Read Nevermore Page 10


  “If I ever grow feelings some day, you are going to make me cry. You know that, right?” I drawled, crumping up the napkin with its two small drops of blood. I was ignored—as usual when Robin was on a roll.

  “I don’t remember it happening that way, not with Loki begging to compete against Thor, not thinking ahead to drug you and ship you to some tiny village in Kazakhstan until the party was over, for the safety of all humanity and paien-kind. I wouldn’t have done any of that while in my right mind, but I did. Why do something so entirely and unnecessarily dangerous for no discernible reason that— Oh.”

  He stopped and stayed unmoving with a sudden bizarrely bright glitter to his gaze, identical to the light reflecting from a lens of a microscope or telescope. It could’ve been a sign of a sight beyond the rest of us. If you believed in signs. I didn’t. I didn’t care if Loki begged or Robin blackmailed. I didn’t know, and I didn’t want to know. I ran out of fucks the moment Nik said I was going to Goodfellow’s party if he had to tie me up and toss me through the door announcing me as a stripper who wore his bondage gear instead of carrying it.

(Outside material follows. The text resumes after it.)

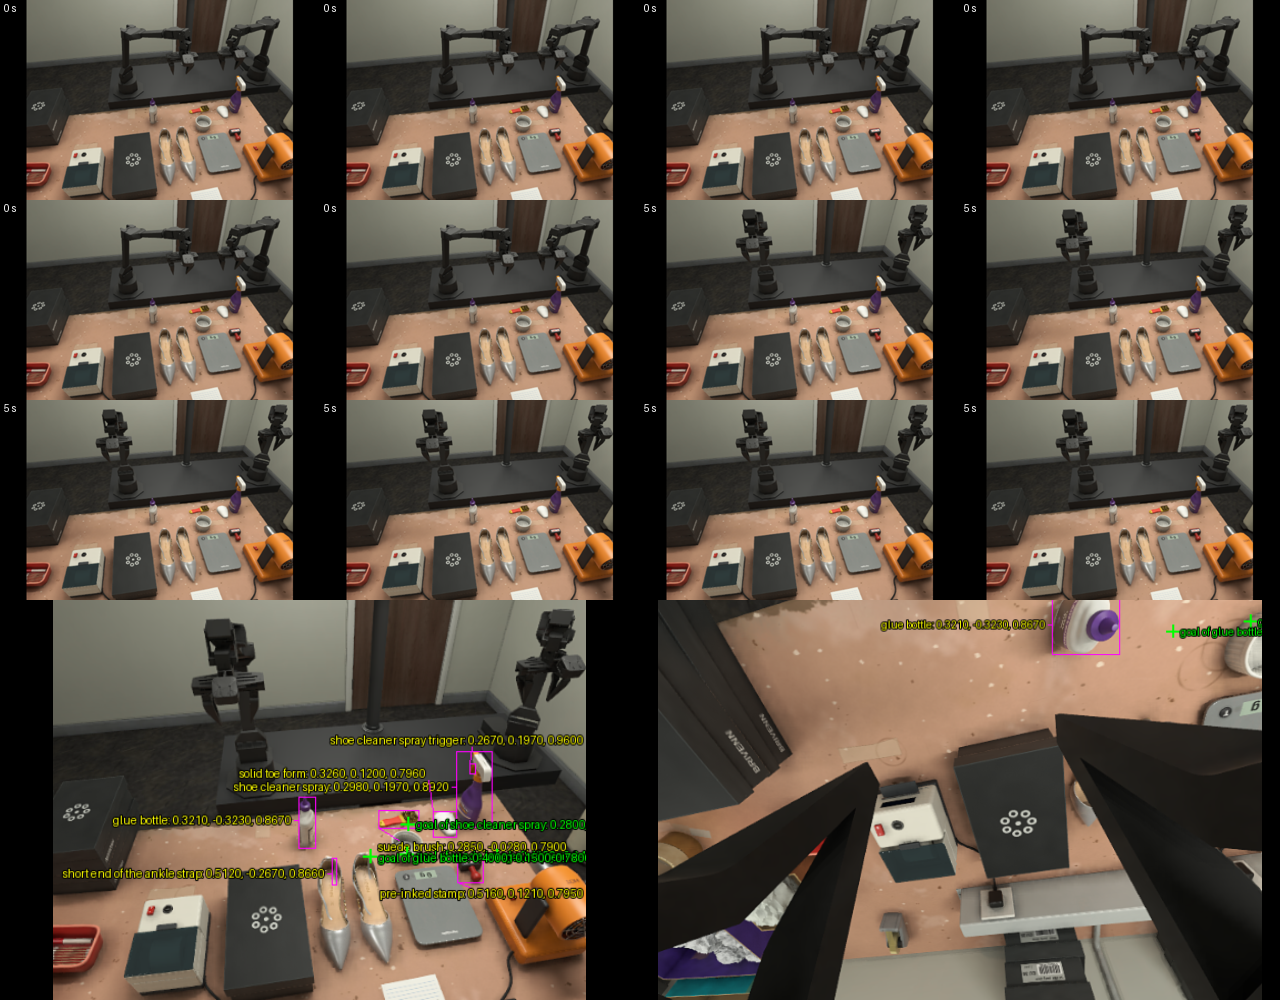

  One thing I did know that while we stood here that someone out in the party was eating the last of the sausage appetizers and that was torture. Sheer fucking torture.

  Goodfellow blinked once and the unnatural shine was gone. “Ah . . . I see it now. I see all the ways and all the paths, the why and wherefore. That was one I didn’t see coming. Nor did I see it going.” He shook his head. “That is going to be extraordinarily . . .” He laughed. “No, that was extraordinarily fascinating.”

  He briskly clapped his hands together once as he turned to Loki. “What is done is done, however it is done. Here’s a hint. It was done by me, therefore it was done brilliantly. Now, back to reality as we know it. Loki, I do know I had you sign a vow of no killing inside my penthouse. And you did sign it, with the blood of you and Fenrir, making it legally binding among your pantheon. Not that it matters. A simple nod from you would’ve been binding to me.”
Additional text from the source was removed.